4 de octubre 2016

“Rezad por la paz en Siria, por vuestros hermanos mayores en la fe”, Fadi Janawi, refugiado sirio

XXII martes del II Tiempo Ordinario

Una familia de refugiados de Alepo, que actualmente vive en Toledo, ofreció su testimonio el domingo en Cartagena, durante una convivencia de la parroquia de San Fulgencio. Fadi, Rim, Pierre y Jad piden oraciones para que la guerra llegue a su fin.

“La vida era buena antes de la guerra. Vivíamos una vida normal pero cuando la guerra comenzó cambió todo. Los grupos armados cortaron el agua y destruyeron las estaciones de electricidad en Alepo desde entonces hasta hoy. Vivimos muchas semanas sin agua y sin electricidad. Hay un camino para entrar y salir de Alepo pero es muy peligroso. Y es el único que utilizan para llevar alimentos o medicinas... 

La vida era muy difícil. Los cohetes y morteros caían todos los días en la calle, destruían las casas y mataban a la gente en la calle. Por eso todos los días teníamos pánico de morir. Las personas estaban en casa sin trabajo y los precios eran caros. La gente no podía comprar lo necesario, y dependían de la ayuda de la Iglesia u organizaciones benéficas como Cáritas. 
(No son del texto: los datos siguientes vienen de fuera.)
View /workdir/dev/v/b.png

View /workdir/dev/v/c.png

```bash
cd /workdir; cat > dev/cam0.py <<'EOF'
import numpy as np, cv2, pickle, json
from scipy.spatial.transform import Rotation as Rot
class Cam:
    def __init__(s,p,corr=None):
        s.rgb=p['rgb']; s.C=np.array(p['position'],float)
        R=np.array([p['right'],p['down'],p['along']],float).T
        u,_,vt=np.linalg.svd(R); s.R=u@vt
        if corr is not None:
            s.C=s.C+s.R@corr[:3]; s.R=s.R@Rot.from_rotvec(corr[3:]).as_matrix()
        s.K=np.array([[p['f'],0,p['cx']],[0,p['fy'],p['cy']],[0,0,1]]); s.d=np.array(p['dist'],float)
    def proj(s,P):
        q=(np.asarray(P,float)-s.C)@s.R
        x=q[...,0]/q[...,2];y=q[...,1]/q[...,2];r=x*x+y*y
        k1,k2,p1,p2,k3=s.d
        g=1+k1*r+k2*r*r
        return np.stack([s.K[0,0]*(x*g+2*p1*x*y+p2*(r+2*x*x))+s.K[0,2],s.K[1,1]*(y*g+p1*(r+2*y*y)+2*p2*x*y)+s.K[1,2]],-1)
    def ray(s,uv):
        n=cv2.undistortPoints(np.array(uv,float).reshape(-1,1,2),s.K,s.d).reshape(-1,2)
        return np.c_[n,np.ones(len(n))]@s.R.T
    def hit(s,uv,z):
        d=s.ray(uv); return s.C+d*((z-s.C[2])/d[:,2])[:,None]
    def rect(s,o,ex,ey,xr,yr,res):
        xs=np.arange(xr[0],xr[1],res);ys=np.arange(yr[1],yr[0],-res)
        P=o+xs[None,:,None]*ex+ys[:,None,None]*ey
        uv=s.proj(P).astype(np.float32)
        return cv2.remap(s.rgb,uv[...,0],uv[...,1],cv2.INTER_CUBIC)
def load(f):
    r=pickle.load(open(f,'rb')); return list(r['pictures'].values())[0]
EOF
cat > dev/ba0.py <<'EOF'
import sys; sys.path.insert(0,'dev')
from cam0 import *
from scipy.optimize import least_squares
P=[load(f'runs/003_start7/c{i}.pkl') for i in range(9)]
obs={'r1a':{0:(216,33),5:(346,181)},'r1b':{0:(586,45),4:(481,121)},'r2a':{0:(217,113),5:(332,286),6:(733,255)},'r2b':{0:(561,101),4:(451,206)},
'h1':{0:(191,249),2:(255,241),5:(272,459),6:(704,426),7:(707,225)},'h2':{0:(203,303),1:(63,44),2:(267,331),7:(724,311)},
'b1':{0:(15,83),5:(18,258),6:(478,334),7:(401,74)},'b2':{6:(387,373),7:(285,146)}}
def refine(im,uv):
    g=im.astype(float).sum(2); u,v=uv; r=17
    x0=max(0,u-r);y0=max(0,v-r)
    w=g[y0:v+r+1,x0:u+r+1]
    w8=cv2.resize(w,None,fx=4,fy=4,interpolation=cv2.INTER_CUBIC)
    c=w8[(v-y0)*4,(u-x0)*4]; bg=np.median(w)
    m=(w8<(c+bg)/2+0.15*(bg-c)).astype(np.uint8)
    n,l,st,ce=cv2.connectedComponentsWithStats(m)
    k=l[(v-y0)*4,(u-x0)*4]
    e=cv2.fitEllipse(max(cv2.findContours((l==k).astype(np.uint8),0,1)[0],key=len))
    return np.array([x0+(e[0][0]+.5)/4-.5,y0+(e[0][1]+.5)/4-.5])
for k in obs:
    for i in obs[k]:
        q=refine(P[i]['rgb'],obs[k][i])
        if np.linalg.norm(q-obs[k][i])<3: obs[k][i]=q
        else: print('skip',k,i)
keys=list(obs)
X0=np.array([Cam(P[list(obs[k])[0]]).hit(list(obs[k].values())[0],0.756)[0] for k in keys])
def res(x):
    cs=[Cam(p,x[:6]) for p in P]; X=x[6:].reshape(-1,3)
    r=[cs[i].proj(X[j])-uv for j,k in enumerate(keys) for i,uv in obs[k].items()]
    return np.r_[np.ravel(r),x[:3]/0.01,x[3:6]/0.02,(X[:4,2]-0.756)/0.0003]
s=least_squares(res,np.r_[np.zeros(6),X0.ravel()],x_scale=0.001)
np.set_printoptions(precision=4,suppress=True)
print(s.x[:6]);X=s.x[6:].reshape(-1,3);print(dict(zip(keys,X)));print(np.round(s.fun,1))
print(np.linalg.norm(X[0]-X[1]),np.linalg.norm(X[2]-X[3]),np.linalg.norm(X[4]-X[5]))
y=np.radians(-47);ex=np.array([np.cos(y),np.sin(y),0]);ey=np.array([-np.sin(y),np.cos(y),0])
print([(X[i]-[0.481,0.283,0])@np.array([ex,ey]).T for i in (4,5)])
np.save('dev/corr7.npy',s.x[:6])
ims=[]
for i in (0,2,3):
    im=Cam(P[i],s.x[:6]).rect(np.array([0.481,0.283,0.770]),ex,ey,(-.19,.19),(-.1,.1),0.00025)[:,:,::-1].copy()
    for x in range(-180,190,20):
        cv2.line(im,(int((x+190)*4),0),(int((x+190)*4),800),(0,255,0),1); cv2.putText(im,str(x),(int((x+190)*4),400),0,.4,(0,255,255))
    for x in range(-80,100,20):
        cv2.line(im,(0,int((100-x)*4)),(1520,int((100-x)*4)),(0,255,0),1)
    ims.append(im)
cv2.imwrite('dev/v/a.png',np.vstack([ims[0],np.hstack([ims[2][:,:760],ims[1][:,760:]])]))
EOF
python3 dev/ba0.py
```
Cada día, cuando mi marido se iba a trabajar no sabía si iba a volver o no; y mis hijos cuando iban a la escuela, yo me quedaba preocupada por si no volvían. Un día mi hijo pequeño fue a comprar y un cohete cayó en la misma carretera donde él estaba, pero gracias a Dios escapó, llegó a la casa huyendo, corriendo y asustado. Con todo eso pensamos que teníamos que dar a nuestros hijos una oportunidad para vivir. Y decidimos salir de Siria. Ahora estamos empezando una vida nueva en Toledo”. 
Es el testimonio de Rim Battikha, una mujer siria, madre de dos hijos: Pierre de 19 años y Jad de 13 años. Ella, su marido, Fadi Janawi, y los dos chicos salieron de Alepo, su ciudad natal, hace dos años y tres meses. Ahora viven como refugiados en Toledo, donde han sido acogidos y donde trabajan como voluntarios en Cáritas. Sus respectivas familias aún continúan en Alepo, ellos ya no pueden salir. El domingo contaban su testimonio en Cartagena, en la convivencia de la Parroquia San Fulgencio, en la que explicaron cómo era la vida antes y después de la guerra en su país.
“Sí, hay cristianos en Siria”. Así comenzaba Fadi su relato, en el que hizo un repaso por la historia que une a su país y a la religión cristiana, que data de hace 2.000 años. Antes de la guerra había alrededor de un 1.600.000 cristianos y más de 300 parroquias, en las que se vivían diferentes ritos católicos y diferentes confesiones cristianas. En Alepo concretamente, en su ciudad, había 150.000 cristianos y 30 parroquias. Antes de que comenzara la guerra en 2011 los cristianos vivían en libertad su fe, en barrios en los que podían expresar públicamente su creencia con adornos, luces o árboles en Navidad, por ejemplo.
La guerra
“En 2011 empieza la guerra en Siria –recuerda Fadi–. Los cristianos vivieron y se enfrentaron a mucho sufrimiento. Ahora viven en zonas controladas por el Gobierno”. 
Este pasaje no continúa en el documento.